Cattedra: Scaricabarili, il gioco più antico del Mondo

di Paolo M. di Stefano -

Lo scaricabarili è il più antico mestiere del mondo. Narra la Bibbia (Genesi, 3, 9-13) «Il Signore Dio chiamò Adamo e gli disse “dove sei?”. Il quale rispose “ho udito la tua voce nel paradiso, ho avuto paura essendo nudo e mi sono nascosto.” A cui disse “E chi ti ha fatto conoscere d’essere nudo se non che hai mangiato dell’albero del quale ti avevo comandato di non mangiare?”. Rispose Adamo: “ La donna che mi desti a compagna m’ha dato quel frutto e ne ho mangiato”. Disse il Signore Dio alla donna: “Perché hai fatto ciò?” La quale rispose: “il serpente mi ha ingannato, ed ho mangiato”».
Quale altra prova è necessaria a dimostrare che la più antica professione del mondo è il giocare a scaricabarili, e non la prostituzione, come tutti sembrano credere?

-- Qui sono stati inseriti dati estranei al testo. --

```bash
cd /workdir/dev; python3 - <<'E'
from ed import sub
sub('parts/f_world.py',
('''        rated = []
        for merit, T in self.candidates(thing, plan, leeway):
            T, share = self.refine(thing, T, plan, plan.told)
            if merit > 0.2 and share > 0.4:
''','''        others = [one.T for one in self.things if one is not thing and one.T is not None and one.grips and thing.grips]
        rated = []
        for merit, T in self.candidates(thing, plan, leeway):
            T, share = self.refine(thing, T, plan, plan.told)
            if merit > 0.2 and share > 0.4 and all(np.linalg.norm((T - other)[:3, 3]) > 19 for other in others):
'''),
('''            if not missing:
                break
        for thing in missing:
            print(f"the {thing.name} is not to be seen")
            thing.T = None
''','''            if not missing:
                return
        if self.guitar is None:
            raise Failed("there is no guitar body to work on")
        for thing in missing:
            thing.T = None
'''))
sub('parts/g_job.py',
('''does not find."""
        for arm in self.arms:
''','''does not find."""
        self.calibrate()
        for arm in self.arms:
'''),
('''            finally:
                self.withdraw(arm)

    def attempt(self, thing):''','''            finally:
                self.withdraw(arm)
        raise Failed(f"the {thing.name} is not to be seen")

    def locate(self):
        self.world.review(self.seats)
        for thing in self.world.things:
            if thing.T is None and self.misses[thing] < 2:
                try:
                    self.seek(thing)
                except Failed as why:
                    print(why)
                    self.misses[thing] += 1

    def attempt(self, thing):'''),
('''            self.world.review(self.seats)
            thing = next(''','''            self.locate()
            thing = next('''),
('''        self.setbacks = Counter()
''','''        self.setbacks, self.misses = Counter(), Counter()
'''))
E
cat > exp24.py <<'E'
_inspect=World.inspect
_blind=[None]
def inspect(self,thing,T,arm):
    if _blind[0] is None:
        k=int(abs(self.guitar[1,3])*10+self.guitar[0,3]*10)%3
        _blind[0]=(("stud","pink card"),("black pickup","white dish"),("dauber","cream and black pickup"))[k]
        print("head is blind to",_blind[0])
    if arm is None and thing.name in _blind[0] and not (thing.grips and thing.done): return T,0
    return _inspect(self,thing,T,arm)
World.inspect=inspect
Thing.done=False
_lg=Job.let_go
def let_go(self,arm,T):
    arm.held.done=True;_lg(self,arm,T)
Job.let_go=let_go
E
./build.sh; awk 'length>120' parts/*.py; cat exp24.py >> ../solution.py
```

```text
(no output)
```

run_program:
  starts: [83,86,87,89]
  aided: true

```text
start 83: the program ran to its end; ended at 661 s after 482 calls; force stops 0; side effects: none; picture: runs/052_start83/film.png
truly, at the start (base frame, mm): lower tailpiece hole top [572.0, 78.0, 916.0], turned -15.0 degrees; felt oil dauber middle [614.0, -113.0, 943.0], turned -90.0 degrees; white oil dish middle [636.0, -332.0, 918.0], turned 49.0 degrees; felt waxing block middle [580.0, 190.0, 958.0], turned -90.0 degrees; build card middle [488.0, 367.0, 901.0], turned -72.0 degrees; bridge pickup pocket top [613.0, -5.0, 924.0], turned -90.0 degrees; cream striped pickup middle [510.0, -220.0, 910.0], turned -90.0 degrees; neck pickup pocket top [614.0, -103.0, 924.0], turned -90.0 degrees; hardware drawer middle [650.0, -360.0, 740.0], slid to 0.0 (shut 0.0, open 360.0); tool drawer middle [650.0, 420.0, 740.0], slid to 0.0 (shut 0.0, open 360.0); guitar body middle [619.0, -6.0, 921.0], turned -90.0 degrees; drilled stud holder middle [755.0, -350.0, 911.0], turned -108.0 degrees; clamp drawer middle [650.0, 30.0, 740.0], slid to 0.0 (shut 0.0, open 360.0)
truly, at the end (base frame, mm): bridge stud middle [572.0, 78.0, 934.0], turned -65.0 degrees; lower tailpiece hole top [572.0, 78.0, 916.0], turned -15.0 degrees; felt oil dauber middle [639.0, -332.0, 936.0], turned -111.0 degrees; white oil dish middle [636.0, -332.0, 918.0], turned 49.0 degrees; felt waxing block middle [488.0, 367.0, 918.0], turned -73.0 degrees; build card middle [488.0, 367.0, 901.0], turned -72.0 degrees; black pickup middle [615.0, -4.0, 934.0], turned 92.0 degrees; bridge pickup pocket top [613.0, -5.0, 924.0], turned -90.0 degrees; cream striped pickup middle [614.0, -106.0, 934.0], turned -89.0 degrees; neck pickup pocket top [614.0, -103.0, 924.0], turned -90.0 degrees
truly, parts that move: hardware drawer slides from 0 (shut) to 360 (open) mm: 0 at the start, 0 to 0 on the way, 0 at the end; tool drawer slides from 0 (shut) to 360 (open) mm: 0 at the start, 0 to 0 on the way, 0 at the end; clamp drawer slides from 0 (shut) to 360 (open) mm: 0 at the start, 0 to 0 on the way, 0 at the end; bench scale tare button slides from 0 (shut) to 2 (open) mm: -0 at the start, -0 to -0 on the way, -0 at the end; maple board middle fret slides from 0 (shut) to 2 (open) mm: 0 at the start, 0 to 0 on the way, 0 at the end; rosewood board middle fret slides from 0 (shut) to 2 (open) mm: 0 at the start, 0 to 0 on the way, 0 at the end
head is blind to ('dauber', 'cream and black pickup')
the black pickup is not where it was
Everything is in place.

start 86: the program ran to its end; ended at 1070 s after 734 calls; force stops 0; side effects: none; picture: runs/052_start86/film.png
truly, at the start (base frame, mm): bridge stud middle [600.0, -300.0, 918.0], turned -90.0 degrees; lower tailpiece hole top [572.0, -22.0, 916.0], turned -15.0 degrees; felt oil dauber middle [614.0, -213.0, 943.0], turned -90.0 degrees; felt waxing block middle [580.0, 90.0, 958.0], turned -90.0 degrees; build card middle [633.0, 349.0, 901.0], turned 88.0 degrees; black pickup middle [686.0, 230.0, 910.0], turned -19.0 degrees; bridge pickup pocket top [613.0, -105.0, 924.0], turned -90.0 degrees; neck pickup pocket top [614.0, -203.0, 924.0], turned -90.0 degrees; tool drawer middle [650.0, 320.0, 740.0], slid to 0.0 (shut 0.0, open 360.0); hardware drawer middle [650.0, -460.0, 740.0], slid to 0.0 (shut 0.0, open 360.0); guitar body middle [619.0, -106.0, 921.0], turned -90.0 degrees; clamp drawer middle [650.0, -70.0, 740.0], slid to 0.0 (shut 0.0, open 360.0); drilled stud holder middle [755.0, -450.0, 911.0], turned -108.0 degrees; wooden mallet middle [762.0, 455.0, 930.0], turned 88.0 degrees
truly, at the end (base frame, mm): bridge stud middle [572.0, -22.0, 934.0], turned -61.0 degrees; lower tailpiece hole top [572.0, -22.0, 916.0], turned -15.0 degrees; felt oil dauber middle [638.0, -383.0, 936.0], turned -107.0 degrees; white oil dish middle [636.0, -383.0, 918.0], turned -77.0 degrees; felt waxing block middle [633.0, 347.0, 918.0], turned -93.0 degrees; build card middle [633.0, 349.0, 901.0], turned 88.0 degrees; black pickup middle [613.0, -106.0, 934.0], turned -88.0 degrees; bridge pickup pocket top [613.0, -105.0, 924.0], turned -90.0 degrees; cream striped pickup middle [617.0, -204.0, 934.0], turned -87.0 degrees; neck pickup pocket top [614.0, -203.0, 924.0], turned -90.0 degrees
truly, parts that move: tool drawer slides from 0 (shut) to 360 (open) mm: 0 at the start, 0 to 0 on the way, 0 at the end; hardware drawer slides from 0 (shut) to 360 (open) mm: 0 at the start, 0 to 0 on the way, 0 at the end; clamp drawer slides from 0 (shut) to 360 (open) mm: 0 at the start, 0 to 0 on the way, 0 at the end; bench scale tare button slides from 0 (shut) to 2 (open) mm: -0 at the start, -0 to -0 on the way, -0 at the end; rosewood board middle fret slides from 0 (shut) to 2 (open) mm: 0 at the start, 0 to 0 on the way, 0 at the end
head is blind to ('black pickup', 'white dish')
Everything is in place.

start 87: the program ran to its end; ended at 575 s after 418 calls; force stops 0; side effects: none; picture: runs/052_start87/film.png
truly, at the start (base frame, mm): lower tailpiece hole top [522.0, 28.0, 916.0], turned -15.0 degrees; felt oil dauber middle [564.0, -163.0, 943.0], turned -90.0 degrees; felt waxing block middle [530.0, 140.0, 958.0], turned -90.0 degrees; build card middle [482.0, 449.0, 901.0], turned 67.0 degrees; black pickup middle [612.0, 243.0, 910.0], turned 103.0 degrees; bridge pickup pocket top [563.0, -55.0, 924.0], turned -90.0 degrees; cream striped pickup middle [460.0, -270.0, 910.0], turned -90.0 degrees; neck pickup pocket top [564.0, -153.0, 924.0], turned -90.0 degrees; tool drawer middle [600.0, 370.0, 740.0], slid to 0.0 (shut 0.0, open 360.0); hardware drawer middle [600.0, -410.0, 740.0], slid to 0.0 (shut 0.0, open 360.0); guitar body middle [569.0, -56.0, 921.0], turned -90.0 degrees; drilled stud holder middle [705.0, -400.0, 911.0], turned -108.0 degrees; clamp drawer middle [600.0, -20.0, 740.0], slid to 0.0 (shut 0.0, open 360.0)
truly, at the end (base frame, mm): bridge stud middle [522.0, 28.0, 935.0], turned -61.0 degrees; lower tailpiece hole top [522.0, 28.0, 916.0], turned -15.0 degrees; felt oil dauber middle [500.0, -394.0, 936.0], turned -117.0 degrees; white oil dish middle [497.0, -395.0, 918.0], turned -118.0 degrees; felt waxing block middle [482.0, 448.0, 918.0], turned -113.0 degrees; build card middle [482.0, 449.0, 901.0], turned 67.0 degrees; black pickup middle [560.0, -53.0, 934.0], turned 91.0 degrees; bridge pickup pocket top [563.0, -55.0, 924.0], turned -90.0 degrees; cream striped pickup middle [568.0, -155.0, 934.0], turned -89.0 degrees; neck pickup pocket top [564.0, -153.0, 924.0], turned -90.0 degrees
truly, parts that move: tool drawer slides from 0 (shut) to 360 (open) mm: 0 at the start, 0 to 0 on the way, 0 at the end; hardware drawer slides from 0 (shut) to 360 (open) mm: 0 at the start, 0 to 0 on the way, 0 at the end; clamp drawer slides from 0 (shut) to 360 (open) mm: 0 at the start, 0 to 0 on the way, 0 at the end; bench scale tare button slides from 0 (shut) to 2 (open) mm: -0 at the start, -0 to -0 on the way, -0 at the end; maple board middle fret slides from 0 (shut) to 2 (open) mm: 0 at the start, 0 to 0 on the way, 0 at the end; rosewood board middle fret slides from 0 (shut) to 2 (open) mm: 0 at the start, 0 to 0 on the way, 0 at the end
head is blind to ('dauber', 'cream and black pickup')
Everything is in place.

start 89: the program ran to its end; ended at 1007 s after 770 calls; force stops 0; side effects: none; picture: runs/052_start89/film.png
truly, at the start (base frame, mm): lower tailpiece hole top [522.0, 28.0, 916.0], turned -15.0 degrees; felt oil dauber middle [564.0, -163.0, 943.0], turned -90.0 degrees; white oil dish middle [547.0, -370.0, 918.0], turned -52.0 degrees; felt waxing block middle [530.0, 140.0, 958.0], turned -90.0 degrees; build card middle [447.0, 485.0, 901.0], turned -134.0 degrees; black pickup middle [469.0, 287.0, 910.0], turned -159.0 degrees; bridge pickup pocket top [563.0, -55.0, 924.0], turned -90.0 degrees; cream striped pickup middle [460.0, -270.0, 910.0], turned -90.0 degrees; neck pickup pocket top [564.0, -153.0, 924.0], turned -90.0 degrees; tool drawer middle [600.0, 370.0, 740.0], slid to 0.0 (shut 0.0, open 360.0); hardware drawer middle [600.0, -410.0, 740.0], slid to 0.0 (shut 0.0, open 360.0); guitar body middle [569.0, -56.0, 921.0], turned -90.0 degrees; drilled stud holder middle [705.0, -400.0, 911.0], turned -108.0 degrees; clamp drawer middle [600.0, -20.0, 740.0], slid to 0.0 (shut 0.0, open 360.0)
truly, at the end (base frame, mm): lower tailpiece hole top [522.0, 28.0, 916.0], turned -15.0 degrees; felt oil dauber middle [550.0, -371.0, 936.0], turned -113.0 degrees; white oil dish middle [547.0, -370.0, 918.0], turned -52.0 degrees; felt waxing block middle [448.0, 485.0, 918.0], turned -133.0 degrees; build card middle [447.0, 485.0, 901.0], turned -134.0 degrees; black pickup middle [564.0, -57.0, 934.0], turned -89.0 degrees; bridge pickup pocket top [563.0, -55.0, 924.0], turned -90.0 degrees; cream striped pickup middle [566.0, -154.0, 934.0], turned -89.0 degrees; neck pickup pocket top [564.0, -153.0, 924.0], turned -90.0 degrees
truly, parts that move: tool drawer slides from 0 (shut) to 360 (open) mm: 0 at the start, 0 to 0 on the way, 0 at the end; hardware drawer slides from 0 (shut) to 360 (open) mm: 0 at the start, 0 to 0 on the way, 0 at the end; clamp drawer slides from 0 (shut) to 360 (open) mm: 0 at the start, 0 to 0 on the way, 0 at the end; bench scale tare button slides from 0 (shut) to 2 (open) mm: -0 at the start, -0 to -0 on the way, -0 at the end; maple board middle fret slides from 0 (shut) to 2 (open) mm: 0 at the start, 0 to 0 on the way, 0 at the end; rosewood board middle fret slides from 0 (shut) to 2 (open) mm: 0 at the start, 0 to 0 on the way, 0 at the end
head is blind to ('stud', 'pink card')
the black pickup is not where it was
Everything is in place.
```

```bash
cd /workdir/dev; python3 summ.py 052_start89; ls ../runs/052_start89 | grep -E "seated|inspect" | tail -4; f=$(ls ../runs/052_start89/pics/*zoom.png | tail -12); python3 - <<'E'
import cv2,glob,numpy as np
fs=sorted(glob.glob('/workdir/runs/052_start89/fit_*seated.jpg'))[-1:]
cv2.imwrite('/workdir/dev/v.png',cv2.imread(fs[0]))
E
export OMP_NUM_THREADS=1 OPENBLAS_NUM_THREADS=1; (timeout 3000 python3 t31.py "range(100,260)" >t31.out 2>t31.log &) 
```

Intanto, una annotazione apparentemente di scarso rilievo: noi tutti, me compreso, abbiamo sempre utilizzato il termine in un maschile singolare inesistente: scaricabarile. Il corretto maschile singolare, connaturato al lemma, è scaricabarili. E allora? Niente, puro amore di precisione, necessaria a mio parere perché al giorno d’oggi pare che l’uso corretto delle parole sia divenuto un optional. Avete notato che recentemente in uno di quei lunghi e complicati talk show televisivi ammantati di cultura, a proposito della querelle in corso sulle leggi relative al lavoro è ricomparso “la reintegra”, obsoleto modo di indicare “il reintegro”? La circostanza che a parlare di “reintegra” fosse una sindacalista (o forse o anche una onorevole particolarmente sensibile ai problemi del lavoro) non mi pare una giustificazione. Innanzitutto perché il sindacalese è un linguaggio che sarebbe grave errore richiamare in vita; poi, perché si è più volte ampiamente constatato che spingere il femminismo fino ad aggiungere un sesso alle parole non è pratica pagante.

E appare ovvio e naturale che nel gioco dello scaricabarili i politici siano in primissimo piano, seguiti a distanza assai ravvicinata dai manager pubblici e dalle burocrazie tutte intere. Ovvio e naturale perché mancano non soltanto gli obbiettivi, in una con quella di corrette pianificazioni operative, ma anche e soprattutto manca quella professionalità che dovrebbe garantire la corretta gestione degli scambi, delle transazioni, delle relazioni, dei rapporti a tutti i livelli.
E quando si è abituati ad improvvisare, nulla di più facile trovare nelle circostanze e nei comportamenti altrui l’alibi all’inefficienza propria.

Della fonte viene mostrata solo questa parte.